Unsuitable annuities put veterans in harm's way: Regulators

Insurance commissioners fire warning shot about sale of inappropriate products to vets seeking to qualify for military pensions; prospecting in assisted-living facilities

Oct 3, 2012 @ 4:24 pm

By Darla Mercado

The National Association of Insurance Commissioners is sounding the alarm about questionable annuity strategies aimed at helping veterans qualify for pension benefits.

The state insurance regulators' organization released a consumer alert Wednesday which pointed to a May report from the Government Accountability Office warning about planners and attorneys pitching unsuitable retirement products to former members of the armed services.

“We don't want to impede the market, but we want people to make educated decisions," said Sharon P. Clark, insurance commissioner in Kentucky. "We want them to have the comfort [knowing] that anyone who is marketing this is appropriately licensed and totally transparent.”

Low-income veterans who are over 65 or who are disabled are eligible for pension benefits from the Department of Veterans Affairs. They must meet income and net worth limits to qualify. Income includes earnings, disability and retirement payments, as well as interest and dividends payments, and net income from farming, business or rental property.

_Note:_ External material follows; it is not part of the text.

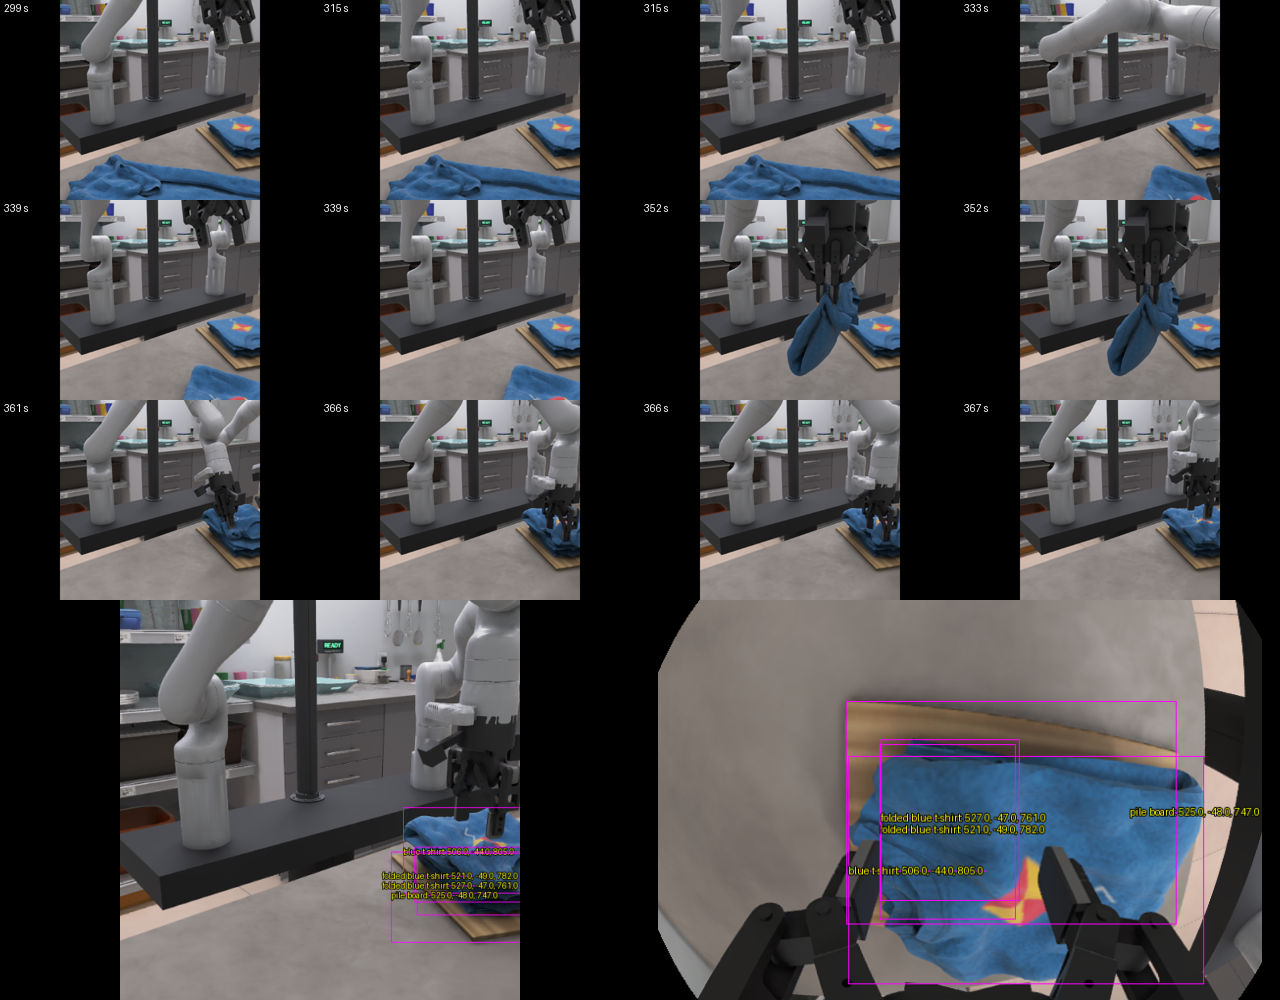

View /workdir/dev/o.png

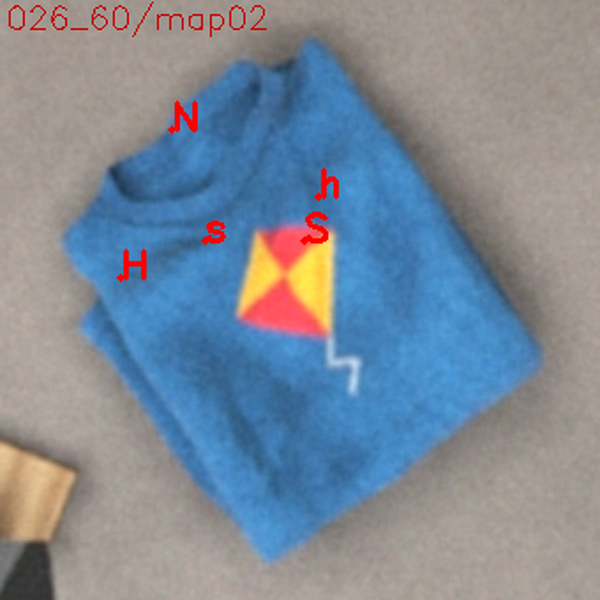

A number of income sources can be excluded from the calculation, however, including Supplemental Security Income and a portion of unreimbursed medical expenses.

Net worth includes bonds, stocks, mutual funds and bank accounts, among other things.

More than 200 organizations across the country have sprung up to help veterans qualify for these pension benefits, mostly by transferring excess assets to annuities or setting up trusts, according to the GAO. While the VA does accredit financial planners and attorneys to help vets file the required government paperwork, the department does not endorse any products employed in these pension strategies.

According to the GAO, some of these advisers and lawyers host presentations at retirement communities and assisted-living facilities to drum up business. The retirement communities often benefit from these presentations, as the additional funds from the benefits make the facilities affordable to retired veterans, thus attracting new residents, the agency observed.

Indeed, the GAO's researchers obtained documentation showing that a retirement community paid one organization's rep a finder's fee for landing a new resident.

The GAO and the NAIC said that veterans are being persuaded to buy an annuity or move assets into a trust in a bid to qualify for VA benefits. Such a decision locks up money the individual might need on short notice. The GAO report referred to a case in which an 86-year-old veteran was sold a deferred annuity that will not begin making payments until well after the client has exceeded his life expectancy.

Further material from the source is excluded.